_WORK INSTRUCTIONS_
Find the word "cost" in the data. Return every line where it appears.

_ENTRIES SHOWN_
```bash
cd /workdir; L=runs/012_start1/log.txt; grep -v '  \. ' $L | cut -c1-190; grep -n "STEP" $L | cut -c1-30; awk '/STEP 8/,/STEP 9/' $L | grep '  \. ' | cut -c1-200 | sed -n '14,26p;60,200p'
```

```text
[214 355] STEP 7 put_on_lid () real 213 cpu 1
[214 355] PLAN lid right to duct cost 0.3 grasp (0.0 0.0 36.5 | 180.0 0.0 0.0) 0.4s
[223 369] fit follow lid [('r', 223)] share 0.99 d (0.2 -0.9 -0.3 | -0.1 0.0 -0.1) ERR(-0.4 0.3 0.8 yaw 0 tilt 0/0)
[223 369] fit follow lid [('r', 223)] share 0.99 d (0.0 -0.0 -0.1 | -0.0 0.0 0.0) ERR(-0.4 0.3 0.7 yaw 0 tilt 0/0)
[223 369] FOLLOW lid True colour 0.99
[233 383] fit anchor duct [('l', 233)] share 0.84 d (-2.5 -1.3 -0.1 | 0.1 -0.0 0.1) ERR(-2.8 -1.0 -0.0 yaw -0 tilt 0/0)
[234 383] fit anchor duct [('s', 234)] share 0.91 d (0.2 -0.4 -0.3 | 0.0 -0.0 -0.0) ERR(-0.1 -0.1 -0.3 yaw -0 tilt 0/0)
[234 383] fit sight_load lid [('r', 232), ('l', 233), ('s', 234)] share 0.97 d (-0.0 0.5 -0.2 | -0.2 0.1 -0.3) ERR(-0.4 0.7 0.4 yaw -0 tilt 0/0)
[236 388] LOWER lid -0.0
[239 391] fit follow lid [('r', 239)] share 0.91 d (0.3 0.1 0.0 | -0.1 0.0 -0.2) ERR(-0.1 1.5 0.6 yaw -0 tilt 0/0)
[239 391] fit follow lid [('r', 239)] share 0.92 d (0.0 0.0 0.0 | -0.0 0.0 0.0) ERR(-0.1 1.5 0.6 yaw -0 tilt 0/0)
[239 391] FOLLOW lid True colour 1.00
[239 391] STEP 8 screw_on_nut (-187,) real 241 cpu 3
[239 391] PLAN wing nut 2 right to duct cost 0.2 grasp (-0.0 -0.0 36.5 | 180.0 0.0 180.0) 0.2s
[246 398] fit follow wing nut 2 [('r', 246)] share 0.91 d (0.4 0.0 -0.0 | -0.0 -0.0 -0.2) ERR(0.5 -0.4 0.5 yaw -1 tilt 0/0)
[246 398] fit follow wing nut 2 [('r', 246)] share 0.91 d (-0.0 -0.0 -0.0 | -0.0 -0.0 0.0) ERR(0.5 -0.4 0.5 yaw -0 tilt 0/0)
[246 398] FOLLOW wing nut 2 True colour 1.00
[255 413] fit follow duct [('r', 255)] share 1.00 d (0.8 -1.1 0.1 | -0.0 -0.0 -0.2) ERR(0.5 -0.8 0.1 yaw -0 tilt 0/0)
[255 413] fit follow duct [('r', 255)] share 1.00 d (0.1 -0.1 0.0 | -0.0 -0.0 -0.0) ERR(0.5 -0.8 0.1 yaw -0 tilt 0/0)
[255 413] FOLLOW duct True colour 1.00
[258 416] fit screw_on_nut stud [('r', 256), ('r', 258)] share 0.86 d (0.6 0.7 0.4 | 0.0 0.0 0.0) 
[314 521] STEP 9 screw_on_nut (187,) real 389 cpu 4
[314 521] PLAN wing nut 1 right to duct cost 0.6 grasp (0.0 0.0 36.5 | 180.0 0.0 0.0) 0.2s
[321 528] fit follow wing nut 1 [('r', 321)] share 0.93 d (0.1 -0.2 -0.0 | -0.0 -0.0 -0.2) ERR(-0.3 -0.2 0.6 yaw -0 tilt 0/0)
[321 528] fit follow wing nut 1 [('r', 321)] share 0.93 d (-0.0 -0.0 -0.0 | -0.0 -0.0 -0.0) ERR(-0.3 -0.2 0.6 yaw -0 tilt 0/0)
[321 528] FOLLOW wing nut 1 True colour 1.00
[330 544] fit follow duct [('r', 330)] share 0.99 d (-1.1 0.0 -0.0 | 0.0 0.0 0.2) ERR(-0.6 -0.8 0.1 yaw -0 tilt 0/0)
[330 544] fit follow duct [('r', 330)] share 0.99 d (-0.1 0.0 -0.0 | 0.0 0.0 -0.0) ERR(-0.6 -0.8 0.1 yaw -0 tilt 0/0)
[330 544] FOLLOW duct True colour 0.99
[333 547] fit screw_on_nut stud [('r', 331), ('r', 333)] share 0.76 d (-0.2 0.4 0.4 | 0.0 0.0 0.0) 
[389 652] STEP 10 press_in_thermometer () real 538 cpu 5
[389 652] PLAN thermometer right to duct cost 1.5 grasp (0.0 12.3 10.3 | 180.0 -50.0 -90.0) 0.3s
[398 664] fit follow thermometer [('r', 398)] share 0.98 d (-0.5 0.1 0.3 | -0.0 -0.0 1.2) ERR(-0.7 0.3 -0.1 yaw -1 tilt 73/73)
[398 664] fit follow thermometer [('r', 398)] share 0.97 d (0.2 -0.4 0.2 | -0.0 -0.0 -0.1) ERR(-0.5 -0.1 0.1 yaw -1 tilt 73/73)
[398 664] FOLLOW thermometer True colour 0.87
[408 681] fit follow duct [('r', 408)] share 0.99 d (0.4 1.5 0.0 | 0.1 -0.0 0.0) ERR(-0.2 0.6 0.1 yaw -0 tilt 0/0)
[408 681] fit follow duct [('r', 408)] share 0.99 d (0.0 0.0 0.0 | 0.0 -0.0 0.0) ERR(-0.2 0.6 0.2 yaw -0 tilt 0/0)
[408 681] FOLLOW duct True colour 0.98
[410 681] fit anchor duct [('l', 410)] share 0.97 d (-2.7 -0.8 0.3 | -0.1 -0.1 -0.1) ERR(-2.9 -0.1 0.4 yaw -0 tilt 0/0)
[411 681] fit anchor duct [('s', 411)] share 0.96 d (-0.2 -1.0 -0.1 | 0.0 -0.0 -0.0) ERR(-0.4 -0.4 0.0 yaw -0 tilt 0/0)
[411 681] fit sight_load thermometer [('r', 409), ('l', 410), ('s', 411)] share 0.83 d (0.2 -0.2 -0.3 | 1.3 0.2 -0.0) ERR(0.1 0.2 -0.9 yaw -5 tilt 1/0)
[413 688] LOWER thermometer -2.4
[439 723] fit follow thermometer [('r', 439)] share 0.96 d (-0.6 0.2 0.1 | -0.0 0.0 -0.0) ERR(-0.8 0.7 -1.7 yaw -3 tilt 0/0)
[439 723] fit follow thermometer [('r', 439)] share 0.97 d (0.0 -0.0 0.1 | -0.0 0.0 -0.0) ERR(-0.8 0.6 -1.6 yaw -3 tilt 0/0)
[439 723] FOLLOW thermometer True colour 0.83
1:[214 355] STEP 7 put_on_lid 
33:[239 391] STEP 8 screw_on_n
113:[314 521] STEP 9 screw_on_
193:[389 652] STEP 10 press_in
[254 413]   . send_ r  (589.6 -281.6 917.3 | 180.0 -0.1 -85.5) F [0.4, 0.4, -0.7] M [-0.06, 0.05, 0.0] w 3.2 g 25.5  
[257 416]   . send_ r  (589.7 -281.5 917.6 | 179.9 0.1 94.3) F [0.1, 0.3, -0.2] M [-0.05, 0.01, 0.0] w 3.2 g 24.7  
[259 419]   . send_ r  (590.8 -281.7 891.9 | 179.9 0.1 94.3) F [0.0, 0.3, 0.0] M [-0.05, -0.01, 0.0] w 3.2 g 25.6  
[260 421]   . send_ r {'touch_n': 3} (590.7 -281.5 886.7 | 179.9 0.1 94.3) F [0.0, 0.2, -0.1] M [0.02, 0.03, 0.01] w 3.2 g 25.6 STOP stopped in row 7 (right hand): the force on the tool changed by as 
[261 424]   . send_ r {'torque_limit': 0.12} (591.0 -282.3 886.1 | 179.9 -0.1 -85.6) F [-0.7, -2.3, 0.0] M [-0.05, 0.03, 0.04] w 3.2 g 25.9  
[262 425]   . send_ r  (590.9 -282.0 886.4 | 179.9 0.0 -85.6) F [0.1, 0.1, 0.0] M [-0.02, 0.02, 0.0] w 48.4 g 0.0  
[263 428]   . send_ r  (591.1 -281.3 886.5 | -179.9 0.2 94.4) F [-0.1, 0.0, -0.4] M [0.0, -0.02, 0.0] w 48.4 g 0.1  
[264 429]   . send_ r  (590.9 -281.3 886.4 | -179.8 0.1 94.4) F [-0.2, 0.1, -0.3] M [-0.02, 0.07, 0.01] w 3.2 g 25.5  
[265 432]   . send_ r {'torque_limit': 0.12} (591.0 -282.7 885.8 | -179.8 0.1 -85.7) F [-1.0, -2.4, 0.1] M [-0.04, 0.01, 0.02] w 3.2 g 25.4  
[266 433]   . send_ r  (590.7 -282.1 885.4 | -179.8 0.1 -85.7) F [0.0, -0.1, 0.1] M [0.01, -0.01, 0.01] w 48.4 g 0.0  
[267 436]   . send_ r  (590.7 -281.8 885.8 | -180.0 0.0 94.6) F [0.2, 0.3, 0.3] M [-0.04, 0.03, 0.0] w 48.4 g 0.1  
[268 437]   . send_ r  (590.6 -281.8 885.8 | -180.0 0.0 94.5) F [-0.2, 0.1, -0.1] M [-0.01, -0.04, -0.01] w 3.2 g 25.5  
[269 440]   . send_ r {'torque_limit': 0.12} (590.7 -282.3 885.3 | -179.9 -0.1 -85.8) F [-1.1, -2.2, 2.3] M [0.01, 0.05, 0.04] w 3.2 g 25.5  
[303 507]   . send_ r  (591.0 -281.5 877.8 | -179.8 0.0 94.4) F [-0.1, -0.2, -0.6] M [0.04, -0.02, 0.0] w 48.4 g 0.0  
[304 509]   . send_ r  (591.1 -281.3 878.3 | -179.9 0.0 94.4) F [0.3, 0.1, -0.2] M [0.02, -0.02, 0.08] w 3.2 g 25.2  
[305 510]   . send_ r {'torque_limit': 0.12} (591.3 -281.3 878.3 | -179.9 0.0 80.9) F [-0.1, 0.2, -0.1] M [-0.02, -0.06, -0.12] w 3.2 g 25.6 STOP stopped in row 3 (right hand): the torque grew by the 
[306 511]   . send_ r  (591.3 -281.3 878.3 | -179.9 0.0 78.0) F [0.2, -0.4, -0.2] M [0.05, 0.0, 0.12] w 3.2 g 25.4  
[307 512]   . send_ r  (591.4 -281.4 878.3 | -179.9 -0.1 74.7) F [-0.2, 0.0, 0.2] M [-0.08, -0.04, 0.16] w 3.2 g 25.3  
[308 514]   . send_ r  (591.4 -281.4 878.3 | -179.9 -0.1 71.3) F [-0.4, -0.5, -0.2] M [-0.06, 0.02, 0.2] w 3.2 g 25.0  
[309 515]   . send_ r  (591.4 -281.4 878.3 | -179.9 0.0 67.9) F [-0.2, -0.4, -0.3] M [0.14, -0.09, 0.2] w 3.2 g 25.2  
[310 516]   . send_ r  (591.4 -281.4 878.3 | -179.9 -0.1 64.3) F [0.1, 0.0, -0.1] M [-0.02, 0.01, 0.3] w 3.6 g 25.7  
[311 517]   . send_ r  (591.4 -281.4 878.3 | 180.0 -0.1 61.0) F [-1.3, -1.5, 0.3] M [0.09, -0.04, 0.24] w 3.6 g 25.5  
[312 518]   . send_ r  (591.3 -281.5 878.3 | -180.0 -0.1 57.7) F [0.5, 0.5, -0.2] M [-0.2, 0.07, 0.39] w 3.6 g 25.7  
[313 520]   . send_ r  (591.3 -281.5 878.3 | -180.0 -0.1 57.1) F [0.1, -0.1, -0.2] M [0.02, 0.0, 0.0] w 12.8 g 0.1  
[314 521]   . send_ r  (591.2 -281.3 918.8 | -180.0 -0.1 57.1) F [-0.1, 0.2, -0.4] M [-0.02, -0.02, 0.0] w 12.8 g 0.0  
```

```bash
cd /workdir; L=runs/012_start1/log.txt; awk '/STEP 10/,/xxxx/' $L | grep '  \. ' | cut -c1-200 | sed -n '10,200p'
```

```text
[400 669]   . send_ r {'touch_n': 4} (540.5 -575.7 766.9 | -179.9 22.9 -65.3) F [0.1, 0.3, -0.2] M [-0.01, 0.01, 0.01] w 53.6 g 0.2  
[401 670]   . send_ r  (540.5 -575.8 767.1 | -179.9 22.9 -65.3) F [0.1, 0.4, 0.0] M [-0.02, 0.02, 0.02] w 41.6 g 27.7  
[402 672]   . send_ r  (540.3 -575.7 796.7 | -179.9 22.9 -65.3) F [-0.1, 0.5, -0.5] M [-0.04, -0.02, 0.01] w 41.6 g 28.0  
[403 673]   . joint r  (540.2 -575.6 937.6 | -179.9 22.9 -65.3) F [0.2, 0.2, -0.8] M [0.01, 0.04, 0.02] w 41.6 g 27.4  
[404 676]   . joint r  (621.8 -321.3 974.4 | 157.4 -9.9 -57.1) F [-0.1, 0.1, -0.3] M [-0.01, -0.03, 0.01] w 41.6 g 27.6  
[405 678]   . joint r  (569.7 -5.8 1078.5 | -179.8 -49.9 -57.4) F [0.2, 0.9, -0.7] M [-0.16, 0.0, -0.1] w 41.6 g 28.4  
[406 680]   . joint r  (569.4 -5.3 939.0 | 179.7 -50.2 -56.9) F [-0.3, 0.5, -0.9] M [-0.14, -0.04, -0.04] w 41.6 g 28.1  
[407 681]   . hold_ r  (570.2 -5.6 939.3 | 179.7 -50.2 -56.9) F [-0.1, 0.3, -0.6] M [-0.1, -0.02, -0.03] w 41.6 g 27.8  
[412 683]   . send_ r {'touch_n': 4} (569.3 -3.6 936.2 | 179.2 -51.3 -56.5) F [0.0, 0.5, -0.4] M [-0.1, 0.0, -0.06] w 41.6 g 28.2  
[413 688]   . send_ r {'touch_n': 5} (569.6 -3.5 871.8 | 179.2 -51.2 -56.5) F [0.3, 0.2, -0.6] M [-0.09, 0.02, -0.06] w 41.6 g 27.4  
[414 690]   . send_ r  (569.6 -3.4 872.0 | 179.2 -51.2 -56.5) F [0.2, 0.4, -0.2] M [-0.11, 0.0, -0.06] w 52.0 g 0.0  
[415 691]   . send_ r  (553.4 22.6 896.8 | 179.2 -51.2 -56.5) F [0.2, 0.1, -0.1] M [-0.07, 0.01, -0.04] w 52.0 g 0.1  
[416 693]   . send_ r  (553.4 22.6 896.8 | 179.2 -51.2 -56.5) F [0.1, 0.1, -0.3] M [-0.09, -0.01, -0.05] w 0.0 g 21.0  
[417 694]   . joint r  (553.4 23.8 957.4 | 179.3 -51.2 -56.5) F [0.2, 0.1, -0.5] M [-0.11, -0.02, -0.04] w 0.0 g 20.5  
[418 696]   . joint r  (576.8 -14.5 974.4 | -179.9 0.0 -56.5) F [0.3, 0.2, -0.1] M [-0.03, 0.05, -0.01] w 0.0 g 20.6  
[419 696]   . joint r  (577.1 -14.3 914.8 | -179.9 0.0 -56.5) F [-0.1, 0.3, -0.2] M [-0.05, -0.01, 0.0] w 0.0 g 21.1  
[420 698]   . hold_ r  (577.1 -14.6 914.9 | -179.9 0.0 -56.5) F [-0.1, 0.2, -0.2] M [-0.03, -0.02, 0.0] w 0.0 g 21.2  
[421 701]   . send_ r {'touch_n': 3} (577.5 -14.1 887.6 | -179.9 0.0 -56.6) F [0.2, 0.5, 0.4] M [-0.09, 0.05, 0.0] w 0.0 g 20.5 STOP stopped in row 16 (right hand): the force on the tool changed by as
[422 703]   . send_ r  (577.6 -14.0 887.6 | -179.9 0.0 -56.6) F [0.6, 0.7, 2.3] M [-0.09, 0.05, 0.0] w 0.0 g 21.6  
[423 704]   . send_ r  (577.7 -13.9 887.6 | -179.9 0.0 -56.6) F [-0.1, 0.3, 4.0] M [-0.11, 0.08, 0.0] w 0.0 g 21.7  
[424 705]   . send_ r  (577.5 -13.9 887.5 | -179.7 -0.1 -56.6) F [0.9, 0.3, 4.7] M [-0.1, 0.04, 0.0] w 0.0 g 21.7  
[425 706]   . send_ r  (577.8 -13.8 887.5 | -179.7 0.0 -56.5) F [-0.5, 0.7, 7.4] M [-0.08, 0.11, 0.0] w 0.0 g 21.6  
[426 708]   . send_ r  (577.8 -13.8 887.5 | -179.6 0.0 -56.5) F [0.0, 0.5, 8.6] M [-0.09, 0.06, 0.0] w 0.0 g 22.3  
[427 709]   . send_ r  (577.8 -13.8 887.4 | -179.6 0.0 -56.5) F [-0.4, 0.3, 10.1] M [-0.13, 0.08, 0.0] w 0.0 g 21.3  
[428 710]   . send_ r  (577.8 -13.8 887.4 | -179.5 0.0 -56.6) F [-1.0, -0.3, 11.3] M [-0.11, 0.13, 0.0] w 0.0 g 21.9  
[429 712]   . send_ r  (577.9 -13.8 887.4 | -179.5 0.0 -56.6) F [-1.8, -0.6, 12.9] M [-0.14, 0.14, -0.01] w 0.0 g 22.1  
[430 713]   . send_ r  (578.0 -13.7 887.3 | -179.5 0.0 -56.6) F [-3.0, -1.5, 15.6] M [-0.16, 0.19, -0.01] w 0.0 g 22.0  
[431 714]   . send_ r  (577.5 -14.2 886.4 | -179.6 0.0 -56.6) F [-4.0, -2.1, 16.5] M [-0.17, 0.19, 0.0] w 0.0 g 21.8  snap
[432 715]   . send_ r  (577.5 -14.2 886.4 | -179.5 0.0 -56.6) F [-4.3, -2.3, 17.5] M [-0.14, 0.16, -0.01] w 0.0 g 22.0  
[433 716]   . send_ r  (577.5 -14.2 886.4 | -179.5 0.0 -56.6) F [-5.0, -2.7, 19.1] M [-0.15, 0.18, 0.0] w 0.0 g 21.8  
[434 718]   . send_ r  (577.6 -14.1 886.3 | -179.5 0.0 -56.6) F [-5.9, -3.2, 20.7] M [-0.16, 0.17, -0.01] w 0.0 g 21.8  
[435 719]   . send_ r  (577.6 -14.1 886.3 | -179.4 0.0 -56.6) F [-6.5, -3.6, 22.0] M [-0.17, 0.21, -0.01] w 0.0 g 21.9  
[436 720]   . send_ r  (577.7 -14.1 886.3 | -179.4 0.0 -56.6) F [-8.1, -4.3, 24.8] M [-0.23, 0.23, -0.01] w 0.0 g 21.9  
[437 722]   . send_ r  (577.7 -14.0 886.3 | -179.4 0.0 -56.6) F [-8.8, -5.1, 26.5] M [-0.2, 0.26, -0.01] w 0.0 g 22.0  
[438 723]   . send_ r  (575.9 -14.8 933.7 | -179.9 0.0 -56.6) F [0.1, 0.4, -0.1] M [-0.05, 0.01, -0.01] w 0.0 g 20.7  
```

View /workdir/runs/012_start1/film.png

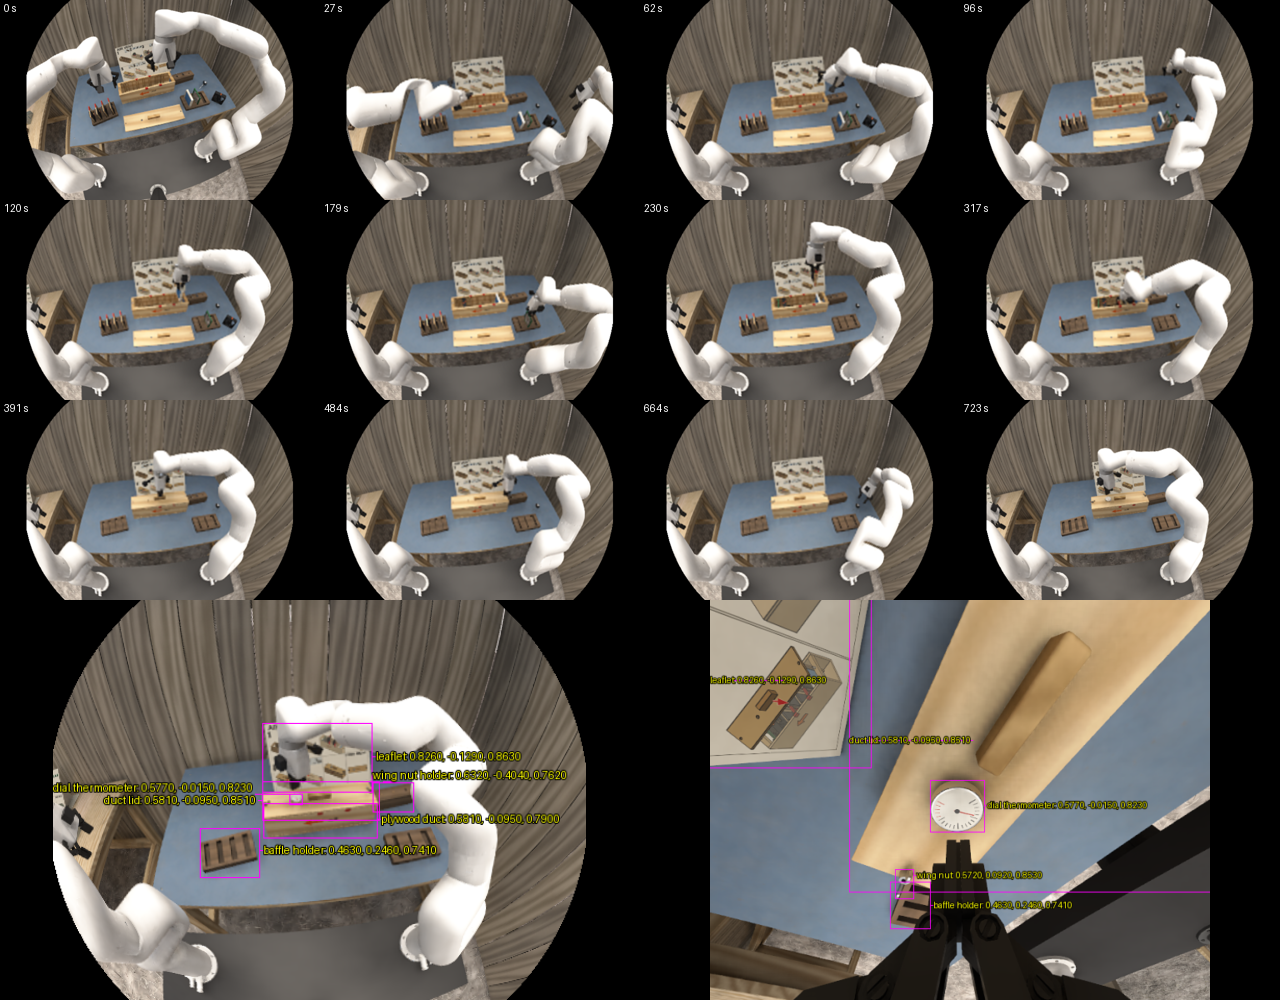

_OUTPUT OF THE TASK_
[214 355] PLAN lid right to duct cost 0.3 grasp (0.0 0.0 36.5 | 180.0 0.0 0.0) 0.4s
[239 391] PLAN wing nut 2 right to duct cost 0.2 grasp (-0.0 -0.0 36.5 | 180.0 0.0 180.0) 0.2s
[314 521] PLAN wing nut 1 right to duct cost 0.6 grasp (0.0 0.0 36.5 | 180.0 0.0 0.0) 0.2s
[389 652] PLAN thermometer right to duct cost 1.5 grasp (0.0 12.3 10.3 | 180.0 -50.0 -90.0) 0.3s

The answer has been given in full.